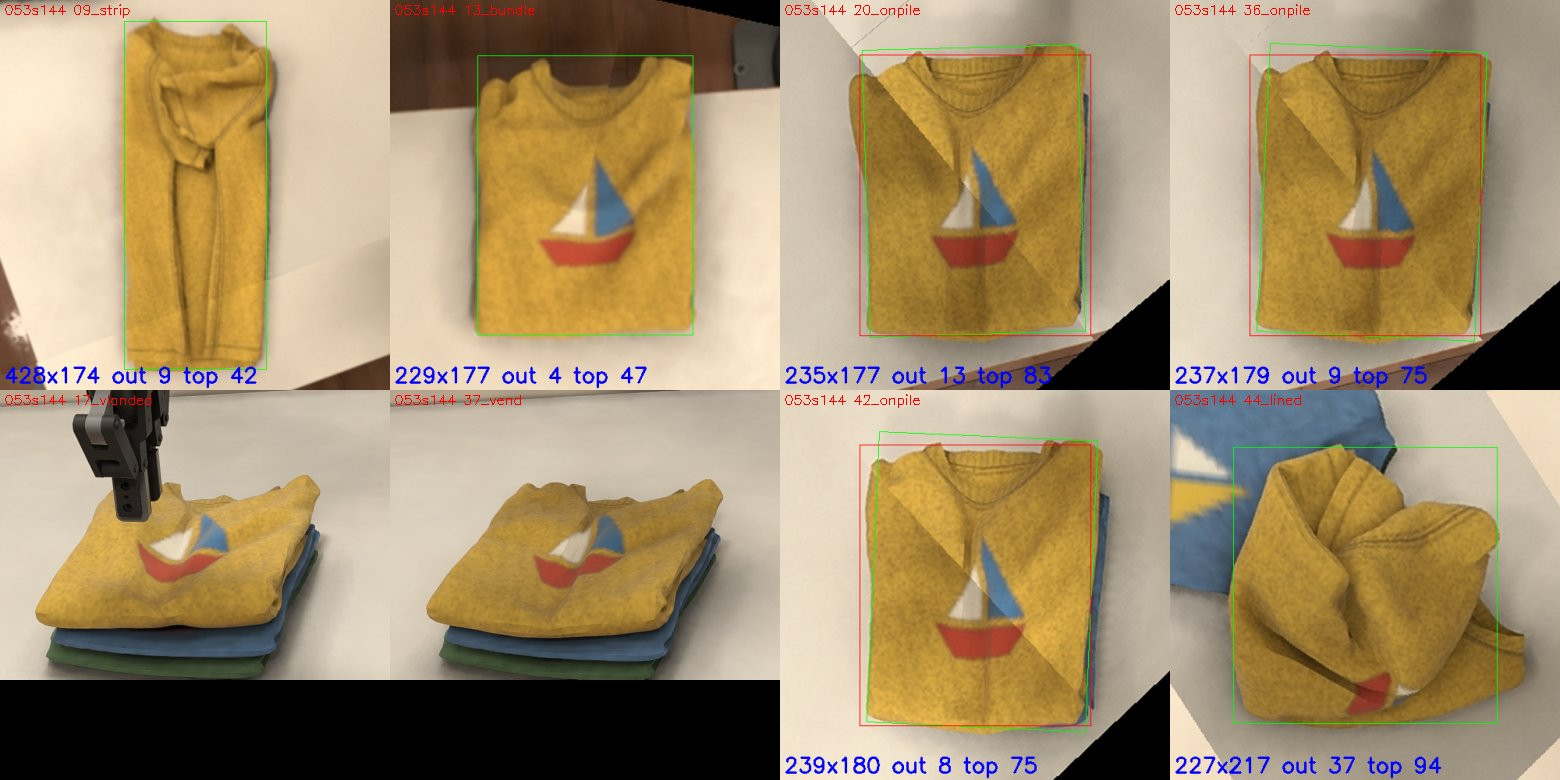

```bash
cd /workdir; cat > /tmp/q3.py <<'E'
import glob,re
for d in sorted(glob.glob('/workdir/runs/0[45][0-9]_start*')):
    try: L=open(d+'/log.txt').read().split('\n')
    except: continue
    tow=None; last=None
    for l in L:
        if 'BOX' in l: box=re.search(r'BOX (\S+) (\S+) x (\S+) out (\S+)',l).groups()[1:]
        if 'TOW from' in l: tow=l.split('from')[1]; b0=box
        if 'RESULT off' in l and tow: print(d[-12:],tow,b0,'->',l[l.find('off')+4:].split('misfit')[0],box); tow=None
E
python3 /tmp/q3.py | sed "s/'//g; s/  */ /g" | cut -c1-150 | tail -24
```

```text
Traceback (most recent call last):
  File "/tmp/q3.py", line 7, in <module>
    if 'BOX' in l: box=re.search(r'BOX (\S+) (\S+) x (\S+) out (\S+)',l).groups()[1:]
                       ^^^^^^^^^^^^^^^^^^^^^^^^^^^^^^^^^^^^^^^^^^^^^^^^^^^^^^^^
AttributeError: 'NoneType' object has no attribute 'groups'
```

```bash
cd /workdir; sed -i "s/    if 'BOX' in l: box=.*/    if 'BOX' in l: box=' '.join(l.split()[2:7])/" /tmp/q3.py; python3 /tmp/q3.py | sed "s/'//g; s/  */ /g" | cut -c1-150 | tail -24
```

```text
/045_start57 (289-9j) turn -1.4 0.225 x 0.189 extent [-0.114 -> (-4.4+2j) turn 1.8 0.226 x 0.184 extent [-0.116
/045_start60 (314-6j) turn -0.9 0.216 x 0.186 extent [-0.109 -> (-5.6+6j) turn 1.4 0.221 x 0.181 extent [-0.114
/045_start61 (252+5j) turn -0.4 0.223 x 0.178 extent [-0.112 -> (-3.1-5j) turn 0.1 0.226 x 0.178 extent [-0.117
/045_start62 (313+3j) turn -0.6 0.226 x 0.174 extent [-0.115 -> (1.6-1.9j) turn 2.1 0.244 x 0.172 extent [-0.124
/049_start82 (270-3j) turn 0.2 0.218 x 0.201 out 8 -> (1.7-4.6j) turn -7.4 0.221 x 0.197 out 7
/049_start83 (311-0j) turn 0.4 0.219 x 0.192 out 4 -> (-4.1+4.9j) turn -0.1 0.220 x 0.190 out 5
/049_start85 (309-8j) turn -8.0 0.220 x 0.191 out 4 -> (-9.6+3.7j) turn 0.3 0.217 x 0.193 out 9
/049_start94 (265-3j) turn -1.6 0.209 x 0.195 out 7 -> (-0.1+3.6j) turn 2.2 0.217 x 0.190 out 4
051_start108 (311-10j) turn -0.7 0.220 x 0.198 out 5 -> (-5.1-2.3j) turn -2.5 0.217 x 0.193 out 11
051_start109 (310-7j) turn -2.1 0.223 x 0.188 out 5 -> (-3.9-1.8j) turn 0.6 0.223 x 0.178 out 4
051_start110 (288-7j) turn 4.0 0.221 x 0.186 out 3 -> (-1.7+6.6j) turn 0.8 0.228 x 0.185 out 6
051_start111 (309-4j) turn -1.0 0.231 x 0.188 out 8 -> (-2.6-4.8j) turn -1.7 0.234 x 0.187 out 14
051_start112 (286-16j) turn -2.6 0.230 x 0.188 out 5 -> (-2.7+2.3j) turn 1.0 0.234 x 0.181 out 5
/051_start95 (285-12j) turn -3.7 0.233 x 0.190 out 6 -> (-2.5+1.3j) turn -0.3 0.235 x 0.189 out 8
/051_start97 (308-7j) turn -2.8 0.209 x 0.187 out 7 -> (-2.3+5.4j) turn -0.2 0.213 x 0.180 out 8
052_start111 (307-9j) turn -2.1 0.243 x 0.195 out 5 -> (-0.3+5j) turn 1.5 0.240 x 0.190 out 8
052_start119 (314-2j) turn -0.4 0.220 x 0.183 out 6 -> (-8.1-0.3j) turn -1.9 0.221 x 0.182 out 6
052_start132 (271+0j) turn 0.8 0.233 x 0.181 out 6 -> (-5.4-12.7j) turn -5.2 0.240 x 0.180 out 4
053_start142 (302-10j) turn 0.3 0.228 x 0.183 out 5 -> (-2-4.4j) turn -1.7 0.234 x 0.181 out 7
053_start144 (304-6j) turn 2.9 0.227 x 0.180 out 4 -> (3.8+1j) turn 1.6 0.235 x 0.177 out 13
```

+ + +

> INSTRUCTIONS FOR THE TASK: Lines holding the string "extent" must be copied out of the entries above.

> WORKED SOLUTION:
/045_start57 (289-9j) turn -1.4 0.225 x 0.189 extent [-0.114 -> (-4.4+2j) turn 1.8 0.226 x 0.184 extent [-0.116
/045_start60 (314-6j) turn -0.9 0.216 x 0.186 extent [-0.109 -> (-5.6+6j) turn 1.4 0.221 x 0.181 extent [-0.114
/045_start61 (252+5j) turn -0.4 0.223 x 0.178 extent [-0.112 -> (-3.1-5j) turn 0.1 0.226 x 0.178 extent [-0.117
/045_start62 (313+3j) turn -0.6 0.226 x 0.174 extent [-0.115 -> (1.6-1.9j) turn 2.1 0.244 x 0.172 extent [-0.124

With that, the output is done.